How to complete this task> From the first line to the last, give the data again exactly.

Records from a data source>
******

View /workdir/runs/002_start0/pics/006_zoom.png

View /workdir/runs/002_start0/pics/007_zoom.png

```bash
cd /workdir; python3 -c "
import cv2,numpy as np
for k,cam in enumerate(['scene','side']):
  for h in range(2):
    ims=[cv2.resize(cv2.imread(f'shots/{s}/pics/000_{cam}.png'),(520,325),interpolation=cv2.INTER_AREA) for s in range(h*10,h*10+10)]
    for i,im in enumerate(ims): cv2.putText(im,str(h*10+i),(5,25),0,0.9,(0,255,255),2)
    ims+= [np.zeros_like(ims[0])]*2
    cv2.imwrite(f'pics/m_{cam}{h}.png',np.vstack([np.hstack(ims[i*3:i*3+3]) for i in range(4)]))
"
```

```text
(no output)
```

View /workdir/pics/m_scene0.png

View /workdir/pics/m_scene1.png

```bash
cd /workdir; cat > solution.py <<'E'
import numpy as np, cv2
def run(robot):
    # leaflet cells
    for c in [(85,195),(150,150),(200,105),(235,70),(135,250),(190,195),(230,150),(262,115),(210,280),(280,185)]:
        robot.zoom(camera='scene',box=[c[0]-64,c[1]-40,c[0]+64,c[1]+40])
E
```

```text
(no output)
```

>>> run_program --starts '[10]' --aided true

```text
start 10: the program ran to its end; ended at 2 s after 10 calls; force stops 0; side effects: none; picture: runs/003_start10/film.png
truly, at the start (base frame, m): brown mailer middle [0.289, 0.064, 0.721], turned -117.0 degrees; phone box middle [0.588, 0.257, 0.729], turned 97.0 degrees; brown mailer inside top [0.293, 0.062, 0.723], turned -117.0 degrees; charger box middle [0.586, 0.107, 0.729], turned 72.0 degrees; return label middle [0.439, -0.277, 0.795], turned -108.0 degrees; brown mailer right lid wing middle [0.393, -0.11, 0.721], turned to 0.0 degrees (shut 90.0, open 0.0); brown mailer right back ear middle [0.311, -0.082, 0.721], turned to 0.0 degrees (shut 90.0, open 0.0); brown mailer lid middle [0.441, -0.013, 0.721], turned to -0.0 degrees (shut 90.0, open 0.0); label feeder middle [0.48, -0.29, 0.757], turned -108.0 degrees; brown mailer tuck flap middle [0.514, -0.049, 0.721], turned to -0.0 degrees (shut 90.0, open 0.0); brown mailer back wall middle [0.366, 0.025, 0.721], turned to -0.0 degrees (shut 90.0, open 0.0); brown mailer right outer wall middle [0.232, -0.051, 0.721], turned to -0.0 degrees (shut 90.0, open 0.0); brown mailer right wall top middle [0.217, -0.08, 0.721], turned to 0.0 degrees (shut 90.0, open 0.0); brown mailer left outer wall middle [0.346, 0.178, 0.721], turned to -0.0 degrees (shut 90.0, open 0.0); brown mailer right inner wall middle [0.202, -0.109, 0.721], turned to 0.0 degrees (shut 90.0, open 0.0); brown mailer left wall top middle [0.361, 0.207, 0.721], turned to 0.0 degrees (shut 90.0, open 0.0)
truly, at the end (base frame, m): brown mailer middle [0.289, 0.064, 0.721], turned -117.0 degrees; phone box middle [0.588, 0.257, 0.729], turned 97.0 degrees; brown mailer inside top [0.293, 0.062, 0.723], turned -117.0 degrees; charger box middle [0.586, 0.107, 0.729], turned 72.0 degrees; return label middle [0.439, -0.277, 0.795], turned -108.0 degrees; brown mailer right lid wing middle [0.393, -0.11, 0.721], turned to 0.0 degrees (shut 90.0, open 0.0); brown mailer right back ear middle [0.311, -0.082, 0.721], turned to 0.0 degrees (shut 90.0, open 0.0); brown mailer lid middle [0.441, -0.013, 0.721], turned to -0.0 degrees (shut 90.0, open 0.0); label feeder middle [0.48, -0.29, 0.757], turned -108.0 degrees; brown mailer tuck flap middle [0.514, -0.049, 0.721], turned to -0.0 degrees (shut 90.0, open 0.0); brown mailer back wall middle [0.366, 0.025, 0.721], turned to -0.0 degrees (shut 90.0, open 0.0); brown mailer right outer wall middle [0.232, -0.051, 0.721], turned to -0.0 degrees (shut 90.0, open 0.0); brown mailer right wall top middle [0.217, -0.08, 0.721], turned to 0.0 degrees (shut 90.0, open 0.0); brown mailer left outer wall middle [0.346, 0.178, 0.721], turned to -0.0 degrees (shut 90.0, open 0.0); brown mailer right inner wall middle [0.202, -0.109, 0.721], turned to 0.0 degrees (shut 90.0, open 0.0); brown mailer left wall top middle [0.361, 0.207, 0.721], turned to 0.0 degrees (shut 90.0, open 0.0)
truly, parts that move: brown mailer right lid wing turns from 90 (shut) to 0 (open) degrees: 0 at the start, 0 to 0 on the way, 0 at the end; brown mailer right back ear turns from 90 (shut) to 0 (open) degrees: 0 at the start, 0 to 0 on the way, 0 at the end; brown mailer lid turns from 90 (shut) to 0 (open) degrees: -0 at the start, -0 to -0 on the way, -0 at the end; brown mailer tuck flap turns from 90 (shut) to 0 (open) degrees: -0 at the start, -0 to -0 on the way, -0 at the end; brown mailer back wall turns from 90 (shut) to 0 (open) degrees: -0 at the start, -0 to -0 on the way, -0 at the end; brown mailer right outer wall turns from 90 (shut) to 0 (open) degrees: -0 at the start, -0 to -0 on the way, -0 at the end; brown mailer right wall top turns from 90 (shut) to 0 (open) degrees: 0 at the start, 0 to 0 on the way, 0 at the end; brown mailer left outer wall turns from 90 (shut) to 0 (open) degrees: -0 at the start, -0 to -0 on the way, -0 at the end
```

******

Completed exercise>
View /workdir/runs/002_start0/pics/006_zoom.png

View /workdir/runs/002_start0/pics/007_zoom.png

```bash
cd /workdir; python3 -c "
import cv2,numpy as np
for k,cam in enumerate(['scene','side']):
  for h in range(2):
    ims=[cv2.resize(cv2.imread(f'shots/{s}/pics/000_{cam}.png'),(520,325),interpolation=cv2.INTER_AREA) for s in range(h*10,h*10+10)]
    for i,im in enumerate(ims): cv2.putText(im,str(h*10+i),(5,25),0,0.9,(0,255,255),2)
    ims+= [np.zeros_like(ims[0])]*2
    cv2.imwrite(f'pics/m_{cam}{h}.png',np.vstack([np.hstack(ims[i*3:i*3+3]) for i in range(4)]))
"
```

```text
(no output)
```

View /workdir/pics/m_scene0.png

View /workdir/pics/m_scene1.png

```bash
cd /workdir; cat > solution.py <<'E'
import numpy as np, cv2
def run(robot):
    # leaflet cells
    for c in [(85,195),(150,150),(200,105),(235,70),(135,250),(190,195),(230,150),(262,115),(210,280),(280,185)]:
        robot.zoom(camera='scene',box=[c[0]-64,c[1]-40,c[0]+64,c[1]+40])
E
```

```text
(no output)
```

>>> run_program --starts '[10]' --aided true

```text
start 10: the program ran to its end; ended at 2 s after 10 calls; force stops 0; side effects: none; picture: runs/003_start10/film.png
truly, at the start (base frame, m): brown mailer middle [0.289, 0.064, 0.721], turned -117.0 degrees; phone box middle [0.588, 0.257, 0.729], turned 97.0 degrees; brown mailer inside top [0.293, 0.062, 0.723], turned -117.0 degrees; charger box middle [0.586, 0.107, 0.729], turned 72.0 degrees; return label middle [0.439, -0.277, 0.795], turned -108.0 degrees; brown mailer right lid wing middle [0.393, -0.11, 0.721], turned to 0.0 degrees (shut 90.0, open 0.0); brown mailer right back ear middle [0.311, -0.082, 0.721], turned to 0.0 degrees (shut 90.0, open 0.0); brown mailer lid middle [0.441, -0.013, 0.721], turned to -0.0 degrees (shut 90.0, open 0.0); label feeder middle [0.48, -0.29, 0.757], turned -108.0 degrees; brown mailer tuck flap middle [0.514, -0.049, 0.721], turned to -0.0 degrees (shut 90.0, open 0.0); brown mailer back wall middle [0.366, 0.025, 0.721], turned to -0.0 degrees (shut 90.0, open 0.0); brown mailer right outer wall middle [0.232, -0.051, 0.721], turned to -0.0 degrees (shut 90.0, open 0.0); brown mailer right wall top middle [0.217, -0.08, 0.721], turned to 0.0 degrees (shut 90.0, open 0.0); brown mailer left outer wall middle [0.346, 0.178, 0.721], turned to -0.0 degrees (shut 90.0, open 0.0); brown mailer right inner wall middle [0.202, -0.109, 0.721], turned to 0.0 degrees (shut 90.0, open 0.0); brown mailer left wall top middle [0.361, 0.207, 0.721], turned to 0.0 degrees (shut 90.0, open 0.0)
truly, at the end (base frame, m): brown mailer middle [0.289, 0.064, 0.721], turned -117.0 degrees; phone box middle [0.588, 0.257, 0.729], turned 97.0 degrees; brown mailer inside top [0.293, 0.062, 0.723], turned -117.0 degrees; charger box middle [0.586, 0.107, 0.729], turned 72.0 degrees; return label middle [0.439, -0.277, 0.795], turned -108.0 degrees; brown mailer right lid wing middle [0.393, -0.11, 0.721], turned to 0.0 degrees (shut 90.0, open 0.0); brown mailer right back ear middle [0.311, -0.082, 0.721], turned to 0.0 degrees (shut 90.0, open 0.0); brown mailer lid middle [0.441, -0.013, 0.721], turned to -0.0 degrees (shut 90.0, open 0.0); label feeder middle [0.48, -0.29, 0.757], turned -108.0 degrees; brown mailer tuck flap middle [0.514, -0.049, 0.721], turned to -0.0 degrees (shut 90.0, open 0.0); brown mailer back wall middle [0.366, 0.025, 0.721], turned to -0.0 degrees (shut 90.0, open 0.0); brown mailer right outer wall middle [0.232, -0.051, 0.721], turned to -0.0 degrees (shut 90.0, open 0.0); brown mailer right wall top middle [0.217, -0.08, 0.721], turned to 0.0 degrees (shut 90.0, open 0.0); brown mailer left outer wall middle [0.346, 0.178, 0.721], turned to -0.0 degrees (shut 90.0, open 0.0); brown mailer right inner wall middle [0.202, -0.109, 0.721], turned to 0.0 degrees (shut 90.0, open 0.0); brown mailer left wall top middle [0.361, 0.207, 0.721], turned to 0.0 degrees (shut 90.0, open 0.0)
truly, parts that move: brown mailer right lid wing turns from 90 (shut) to 0 (open) degrees: 0 at the start, 0 to 0 on the way, 0 at the end; brown mailer right back ear turns from 90 (shut) to 0 (open) degrees: 0 at the start, 0 to 0 on the way, 0 at the end; brown mailer lid turns from 90 (shut) to 0 (open) degrees: -0 at the start, -0 to -0 on the way, -0 at the end; brown mailer tuck flap turns from 90 (shut) to 0 (open) degrees: -0 at the start, -0 to -0 on the way, -0 at the end; brown mailer back wall turns from 90 (shut) to 0 (open) degrees: -0 at the start, -0 to -0 on the way, -0 at the end; brown mailer right outer wall turns from 90 (shut) to 0 (open) degrees: -0 at the start, -0 to -0 on the way, -0 at the end; brown mailer right wall top turns from 90 (shut) to 0 (open) degrees: 0 at the start, 0 to 0 on the way, 0 at the end; brown mailer left outer wall turns from 90 (shut) to 0 (open) degrees: -0 at the start, -0 to -0 on the way, -0 at the end
```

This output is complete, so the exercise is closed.